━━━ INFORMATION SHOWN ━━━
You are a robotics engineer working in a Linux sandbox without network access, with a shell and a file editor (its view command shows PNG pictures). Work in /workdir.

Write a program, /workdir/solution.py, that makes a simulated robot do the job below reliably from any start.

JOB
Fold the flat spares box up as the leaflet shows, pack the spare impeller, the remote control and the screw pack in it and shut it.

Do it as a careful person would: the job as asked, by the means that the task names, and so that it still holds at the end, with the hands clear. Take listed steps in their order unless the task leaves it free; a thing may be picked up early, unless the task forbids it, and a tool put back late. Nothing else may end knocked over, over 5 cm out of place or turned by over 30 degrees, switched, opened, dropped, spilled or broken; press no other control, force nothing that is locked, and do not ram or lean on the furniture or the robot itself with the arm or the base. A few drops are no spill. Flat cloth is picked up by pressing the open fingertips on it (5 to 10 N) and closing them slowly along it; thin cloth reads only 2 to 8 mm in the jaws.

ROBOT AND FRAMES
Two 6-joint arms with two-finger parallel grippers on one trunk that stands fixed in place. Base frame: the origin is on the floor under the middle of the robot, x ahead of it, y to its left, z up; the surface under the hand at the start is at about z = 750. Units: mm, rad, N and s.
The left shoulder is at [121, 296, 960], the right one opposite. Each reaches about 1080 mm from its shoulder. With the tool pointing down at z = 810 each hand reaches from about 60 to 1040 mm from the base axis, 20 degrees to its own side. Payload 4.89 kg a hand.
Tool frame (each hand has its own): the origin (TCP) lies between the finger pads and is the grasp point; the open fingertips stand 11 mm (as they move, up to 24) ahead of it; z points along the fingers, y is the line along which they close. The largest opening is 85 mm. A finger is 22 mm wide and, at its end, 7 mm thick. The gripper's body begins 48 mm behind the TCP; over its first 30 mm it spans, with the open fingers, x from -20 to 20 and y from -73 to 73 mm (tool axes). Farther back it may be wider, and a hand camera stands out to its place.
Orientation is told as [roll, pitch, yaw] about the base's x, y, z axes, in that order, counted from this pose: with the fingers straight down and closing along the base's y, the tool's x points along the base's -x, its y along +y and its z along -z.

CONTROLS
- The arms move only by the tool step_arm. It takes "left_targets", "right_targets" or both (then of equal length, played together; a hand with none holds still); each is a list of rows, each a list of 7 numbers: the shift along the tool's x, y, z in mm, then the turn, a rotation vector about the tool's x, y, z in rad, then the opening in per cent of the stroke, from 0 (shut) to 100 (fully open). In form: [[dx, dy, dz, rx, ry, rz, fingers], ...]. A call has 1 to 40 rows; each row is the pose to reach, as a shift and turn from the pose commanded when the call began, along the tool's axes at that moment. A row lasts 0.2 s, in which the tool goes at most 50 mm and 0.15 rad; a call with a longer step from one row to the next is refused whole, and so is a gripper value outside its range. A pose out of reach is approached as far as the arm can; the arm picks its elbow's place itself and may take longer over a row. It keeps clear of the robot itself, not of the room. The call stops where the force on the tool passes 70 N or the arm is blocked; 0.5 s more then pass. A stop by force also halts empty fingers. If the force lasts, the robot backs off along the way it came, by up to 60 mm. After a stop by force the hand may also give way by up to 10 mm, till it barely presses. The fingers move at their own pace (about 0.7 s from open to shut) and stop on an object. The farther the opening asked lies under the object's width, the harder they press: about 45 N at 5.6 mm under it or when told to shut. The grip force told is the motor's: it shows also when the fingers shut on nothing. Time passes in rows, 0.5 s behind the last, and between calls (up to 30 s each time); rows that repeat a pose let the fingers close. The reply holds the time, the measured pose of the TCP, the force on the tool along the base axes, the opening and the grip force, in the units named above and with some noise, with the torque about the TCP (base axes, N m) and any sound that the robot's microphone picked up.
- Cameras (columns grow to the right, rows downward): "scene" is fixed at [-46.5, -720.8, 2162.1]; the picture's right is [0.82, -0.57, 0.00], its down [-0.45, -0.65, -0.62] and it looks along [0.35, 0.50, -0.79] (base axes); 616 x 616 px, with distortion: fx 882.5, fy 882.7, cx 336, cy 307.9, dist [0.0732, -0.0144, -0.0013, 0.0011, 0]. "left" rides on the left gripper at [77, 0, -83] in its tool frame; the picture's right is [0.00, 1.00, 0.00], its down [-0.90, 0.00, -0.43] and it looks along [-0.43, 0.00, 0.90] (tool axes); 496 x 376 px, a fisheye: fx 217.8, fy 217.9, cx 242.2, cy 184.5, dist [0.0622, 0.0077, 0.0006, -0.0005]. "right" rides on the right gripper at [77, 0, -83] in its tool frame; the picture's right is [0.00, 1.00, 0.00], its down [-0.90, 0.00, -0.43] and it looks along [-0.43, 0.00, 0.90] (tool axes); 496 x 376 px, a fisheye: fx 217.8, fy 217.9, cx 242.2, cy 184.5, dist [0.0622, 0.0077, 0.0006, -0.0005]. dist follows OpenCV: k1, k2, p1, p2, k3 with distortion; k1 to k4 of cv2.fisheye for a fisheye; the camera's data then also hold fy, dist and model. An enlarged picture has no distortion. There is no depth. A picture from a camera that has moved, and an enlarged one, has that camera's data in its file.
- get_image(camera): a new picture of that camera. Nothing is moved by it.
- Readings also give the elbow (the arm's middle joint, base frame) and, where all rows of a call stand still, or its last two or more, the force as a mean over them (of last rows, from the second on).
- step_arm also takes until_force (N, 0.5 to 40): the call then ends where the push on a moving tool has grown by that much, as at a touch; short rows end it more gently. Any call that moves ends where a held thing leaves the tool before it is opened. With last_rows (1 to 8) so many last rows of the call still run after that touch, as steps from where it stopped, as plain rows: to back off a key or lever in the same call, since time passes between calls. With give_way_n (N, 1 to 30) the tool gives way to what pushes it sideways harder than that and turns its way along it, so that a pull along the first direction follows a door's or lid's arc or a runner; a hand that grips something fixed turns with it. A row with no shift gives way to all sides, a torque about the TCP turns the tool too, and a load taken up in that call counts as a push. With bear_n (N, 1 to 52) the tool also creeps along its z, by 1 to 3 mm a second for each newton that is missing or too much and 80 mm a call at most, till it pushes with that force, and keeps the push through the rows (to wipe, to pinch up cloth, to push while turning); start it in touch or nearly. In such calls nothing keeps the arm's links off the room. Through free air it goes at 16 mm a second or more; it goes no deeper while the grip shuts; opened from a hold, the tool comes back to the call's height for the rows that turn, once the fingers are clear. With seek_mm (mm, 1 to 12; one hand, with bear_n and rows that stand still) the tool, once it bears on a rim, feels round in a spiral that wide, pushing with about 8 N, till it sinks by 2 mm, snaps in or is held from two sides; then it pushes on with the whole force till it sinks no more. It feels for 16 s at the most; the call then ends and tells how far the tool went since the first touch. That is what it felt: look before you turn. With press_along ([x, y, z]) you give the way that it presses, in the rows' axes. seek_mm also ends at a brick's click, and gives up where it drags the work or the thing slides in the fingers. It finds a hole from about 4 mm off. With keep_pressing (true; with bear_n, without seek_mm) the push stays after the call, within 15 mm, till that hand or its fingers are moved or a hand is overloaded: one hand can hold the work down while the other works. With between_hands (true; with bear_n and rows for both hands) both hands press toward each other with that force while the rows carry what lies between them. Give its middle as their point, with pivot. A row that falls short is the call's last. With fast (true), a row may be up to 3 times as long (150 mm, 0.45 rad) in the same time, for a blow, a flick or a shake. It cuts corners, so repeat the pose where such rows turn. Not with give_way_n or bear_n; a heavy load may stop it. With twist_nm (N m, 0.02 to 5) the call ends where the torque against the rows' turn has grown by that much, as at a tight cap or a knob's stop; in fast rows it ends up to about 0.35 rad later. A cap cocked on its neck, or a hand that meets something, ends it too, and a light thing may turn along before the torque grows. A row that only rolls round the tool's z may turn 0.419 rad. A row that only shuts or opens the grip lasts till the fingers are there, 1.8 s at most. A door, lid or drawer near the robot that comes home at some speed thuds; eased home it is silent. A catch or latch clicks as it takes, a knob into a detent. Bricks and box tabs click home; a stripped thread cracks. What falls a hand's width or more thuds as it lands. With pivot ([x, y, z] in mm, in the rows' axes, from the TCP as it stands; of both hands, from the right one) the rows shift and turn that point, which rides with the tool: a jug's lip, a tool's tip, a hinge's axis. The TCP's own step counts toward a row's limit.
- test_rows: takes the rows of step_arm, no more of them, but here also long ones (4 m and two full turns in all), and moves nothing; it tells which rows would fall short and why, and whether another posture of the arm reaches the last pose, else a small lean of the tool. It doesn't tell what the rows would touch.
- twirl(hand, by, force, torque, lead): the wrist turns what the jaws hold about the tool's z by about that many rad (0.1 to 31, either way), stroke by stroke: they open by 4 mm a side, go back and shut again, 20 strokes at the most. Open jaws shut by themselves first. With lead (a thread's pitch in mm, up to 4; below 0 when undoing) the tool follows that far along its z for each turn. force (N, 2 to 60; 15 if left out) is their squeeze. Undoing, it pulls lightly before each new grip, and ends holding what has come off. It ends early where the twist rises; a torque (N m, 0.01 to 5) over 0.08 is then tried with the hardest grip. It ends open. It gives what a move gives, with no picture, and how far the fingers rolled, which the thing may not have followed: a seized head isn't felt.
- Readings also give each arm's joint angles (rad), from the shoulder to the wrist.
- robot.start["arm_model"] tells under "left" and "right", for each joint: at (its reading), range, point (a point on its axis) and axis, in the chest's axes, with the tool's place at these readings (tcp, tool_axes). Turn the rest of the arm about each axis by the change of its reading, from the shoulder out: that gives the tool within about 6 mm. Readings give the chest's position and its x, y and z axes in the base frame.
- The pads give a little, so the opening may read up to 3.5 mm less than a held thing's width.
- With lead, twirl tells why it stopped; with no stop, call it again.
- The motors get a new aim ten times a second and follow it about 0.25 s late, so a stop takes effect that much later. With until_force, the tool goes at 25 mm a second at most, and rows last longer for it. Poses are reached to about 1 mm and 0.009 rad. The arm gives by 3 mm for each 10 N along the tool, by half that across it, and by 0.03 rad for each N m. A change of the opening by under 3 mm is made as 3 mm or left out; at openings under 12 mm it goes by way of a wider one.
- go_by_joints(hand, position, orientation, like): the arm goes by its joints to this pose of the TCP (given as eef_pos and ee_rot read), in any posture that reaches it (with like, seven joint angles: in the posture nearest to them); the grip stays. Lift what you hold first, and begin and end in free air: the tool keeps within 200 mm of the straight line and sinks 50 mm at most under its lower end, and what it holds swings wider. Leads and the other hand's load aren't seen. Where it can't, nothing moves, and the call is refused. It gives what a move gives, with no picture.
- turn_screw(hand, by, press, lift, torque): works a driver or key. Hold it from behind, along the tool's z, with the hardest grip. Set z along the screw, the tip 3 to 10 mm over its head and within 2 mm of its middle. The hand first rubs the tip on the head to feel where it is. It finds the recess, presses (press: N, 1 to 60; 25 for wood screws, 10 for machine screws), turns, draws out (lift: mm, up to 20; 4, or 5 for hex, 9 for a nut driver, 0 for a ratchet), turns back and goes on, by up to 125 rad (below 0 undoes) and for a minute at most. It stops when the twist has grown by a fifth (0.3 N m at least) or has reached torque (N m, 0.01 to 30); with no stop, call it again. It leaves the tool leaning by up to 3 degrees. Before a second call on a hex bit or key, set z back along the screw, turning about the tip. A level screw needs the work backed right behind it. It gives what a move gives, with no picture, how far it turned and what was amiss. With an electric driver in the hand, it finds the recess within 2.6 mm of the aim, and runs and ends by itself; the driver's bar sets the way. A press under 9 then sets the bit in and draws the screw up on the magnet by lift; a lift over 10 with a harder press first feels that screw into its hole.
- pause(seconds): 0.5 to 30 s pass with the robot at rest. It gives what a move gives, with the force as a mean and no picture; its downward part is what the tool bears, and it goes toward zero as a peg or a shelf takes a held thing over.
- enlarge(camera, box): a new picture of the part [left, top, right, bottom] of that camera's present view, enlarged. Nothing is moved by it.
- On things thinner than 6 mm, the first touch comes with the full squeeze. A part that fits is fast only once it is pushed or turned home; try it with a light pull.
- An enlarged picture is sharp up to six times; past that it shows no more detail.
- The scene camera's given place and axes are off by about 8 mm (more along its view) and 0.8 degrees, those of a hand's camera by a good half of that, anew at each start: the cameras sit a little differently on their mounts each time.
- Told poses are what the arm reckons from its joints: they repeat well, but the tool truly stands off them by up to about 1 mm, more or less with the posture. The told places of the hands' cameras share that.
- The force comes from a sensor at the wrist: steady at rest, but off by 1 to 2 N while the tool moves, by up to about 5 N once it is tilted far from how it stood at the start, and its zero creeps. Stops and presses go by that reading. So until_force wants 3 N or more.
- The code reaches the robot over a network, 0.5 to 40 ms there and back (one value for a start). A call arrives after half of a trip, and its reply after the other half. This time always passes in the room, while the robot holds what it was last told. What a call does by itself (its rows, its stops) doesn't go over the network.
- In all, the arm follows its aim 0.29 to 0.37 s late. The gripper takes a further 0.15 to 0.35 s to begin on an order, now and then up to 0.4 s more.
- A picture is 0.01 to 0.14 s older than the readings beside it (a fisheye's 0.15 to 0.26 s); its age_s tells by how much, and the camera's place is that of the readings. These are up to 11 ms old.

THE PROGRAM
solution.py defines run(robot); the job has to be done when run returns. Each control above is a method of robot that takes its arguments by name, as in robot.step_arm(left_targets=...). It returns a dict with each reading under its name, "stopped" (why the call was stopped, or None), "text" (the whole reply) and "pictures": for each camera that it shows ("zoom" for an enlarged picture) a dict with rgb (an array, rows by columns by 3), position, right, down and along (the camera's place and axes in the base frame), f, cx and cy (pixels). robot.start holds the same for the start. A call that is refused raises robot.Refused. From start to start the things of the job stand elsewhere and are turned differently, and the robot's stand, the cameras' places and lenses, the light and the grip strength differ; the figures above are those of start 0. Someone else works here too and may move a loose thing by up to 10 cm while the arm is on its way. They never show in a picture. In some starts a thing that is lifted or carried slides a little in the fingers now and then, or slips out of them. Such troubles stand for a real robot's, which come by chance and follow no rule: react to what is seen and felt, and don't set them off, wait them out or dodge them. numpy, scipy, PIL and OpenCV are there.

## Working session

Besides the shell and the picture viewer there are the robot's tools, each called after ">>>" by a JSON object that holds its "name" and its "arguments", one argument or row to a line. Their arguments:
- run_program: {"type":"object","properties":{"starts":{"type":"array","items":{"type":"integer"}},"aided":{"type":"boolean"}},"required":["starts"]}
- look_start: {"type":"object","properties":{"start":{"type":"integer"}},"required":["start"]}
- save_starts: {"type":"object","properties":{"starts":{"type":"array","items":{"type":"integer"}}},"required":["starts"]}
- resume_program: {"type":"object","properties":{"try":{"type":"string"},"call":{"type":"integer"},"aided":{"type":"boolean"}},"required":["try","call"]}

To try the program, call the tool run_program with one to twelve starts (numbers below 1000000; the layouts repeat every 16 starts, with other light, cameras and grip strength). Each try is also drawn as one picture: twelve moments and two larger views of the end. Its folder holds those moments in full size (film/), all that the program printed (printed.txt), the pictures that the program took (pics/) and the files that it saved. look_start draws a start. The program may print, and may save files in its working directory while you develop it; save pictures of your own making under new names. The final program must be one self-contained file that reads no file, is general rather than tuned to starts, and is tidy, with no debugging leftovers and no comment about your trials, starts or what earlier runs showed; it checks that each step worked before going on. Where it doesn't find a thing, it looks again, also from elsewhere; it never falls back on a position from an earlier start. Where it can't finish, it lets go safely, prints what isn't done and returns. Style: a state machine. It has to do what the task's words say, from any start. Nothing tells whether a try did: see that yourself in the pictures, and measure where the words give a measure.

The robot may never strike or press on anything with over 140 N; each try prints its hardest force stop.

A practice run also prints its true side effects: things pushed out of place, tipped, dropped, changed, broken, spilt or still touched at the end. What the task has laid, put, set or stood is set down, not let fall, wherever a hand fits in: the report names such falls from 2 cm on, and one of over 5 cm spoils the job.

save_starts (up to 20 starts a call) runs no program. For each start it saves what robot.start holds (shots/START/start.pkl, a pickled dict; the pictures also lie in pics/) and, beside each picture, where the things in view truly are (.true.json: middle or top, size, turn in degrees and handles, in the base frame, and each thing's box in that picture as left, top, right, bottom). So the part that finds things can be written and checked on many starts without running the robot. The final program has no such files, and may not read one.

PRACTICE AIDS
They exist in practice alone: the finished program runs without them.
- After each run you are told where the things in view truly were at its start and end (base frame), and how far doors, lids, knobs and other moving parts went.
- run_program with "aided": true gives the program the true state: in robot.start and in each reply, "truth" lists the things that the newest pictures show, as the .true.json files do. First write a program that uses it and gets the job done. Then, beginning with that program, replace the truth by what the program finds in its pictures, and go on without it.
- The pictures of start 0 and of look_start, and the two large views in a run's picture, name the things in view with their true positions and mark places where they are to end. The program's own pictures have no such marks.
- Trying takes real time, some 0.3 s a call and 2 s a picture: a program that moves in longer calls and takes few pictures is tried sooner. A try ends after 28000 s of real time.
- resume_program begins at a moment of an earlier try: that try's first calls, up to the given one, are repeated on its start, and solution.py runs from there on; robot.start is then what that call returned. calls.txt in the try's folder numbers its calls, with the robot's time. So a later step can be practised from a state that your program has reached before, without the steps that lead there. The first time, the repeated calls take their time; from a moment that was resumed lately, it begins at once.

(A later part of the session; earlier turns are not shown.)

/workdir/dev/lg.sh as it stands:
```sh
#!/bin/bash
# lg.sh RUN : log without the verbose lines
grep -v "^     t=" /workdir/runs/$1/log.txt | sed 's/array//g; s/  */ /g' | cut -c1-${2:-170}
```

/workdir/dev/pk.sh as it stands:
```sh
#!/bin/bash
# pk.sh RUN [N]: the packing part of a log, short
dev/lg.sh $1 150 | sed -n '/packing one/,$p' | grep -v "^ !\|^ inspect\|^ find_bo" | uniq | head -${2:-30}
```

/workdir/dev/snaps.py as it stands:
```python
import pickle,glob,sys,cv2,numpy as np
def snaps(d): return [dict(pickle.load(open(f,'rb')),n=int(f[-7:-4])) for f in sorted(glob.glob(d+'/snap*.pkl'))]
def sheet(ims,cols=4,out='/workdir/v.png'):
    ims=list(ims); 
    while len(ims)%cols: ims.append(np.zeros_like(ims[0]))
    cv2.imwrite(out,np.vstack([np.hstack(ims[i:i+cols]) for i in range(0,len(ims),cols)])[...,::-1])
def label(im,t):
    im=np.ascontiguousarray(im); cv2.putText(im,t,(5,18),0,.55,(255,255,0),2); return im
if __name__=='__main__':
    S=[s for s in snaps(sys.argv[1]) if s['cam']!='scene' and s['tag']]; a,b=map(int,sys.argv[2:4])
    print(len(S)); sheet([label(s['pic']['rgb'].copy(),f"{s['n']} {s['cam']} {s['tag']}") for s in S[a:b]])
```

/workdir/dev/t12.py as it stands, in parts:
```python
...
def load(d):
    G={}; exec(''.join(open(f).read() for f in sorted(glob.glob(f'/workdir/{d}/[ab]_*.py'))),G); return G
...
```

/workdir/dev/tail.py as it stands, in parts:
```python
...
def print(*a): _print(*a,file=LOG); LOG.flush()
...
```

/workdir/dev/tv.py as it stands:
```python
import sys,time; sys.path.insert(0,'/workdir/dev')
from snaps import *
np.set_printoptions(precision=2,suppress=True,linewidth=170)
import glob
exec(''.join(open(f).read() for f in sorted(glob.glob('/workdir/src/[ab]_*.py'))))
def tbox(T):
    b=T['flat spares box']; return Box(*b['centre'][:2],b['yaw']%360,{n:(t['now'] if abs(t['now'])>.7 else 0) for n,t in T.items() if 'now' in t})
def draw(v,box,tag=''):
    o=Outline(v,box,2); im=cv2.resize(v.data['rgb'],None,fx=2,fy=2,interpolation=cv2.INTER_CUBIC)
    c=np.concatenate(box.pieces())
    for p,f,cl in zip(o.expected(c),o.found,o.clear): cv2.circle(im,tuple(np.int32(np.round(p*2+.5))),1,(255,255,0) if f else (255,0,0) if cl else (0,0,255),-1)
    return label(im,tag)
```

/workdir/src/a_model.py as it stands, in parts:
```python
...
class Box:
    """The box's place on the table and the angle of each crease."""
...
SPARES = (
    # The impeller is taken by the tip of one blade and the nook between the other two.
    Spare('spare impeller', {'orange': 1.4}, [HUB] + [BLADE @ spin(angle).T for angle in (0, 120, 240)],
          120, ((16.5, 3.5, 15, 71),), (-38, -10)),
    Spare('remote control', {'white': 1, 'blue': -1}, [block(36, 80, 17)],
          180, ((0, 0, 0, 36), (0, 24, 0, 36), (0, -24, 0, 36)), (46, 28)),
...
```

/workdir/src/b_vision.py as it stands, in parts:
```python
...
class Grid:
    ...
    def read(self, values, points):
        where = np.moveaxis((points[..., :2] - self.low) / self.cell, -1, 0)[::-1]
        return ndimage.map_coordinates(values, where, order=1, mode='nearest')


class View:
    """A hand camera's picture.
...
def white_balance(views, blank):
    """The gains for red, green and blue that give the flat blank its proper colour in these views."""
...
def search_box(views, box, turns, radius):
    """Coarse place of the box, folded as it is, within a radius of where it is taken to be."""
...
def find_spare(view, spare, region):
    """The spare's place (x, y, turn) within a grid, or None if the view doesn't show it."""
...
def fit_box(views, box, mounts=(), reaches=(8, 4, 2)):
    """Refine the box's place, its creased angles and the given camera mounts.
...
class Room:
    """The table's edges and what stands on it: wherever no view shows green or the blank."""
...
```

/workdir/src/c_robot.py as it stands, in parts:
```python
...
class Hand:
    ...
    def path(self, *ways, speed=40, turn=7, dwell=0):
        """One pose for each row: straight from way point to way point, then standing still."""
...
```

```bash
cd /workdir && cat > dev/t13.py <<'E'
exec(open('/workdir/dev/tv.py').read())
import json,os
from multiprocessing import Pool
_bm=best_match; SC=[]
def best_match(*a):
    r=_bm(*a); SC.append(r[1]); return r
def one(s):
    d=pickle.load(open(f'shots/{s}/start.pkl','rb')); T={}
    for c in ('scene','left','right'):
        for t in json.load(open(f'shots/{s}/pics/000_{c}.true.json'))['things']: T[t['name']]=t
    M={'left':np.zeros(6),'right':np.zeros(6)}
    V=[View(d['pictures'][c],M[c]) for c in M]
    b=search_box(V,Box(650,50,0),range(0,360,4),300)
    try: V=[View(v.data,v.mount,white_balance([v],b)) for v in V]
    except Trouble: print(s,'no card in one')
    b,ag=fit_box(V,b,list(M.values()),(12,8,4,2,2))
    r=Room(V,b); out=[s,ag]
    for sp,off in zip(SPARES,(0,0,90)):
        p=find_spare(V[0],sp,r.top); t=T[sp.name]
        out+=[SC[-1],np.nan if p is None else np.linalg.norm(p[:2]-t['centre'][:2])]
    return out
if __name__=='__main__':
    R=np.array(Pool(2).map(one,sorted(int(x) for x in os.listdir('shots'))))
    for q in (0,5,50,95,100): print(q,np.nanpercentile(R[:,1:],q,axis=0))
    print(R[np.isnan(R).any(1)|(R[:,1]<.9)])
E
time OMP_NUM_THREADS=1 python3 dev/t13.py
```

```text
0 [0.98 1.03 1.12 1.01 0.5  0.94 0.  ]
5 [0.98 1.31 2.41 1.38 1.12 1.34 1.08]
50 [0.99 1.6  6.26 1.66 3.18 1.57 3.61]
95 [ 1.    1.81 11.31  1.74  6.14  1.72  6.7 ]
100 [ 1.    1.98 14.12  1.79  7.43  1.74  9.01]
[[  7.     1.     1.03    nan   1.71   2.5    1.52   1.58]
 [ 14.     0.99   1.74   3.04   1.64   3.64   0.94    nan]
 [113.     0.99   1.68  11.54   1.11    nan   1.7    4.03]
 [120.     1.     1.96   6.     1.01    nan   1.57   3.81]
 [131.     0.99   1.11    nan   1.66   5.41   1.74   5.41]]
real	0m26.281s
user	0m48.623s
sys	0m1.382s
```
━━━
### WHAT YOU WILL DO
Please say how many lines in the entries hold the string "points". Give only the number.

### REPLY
4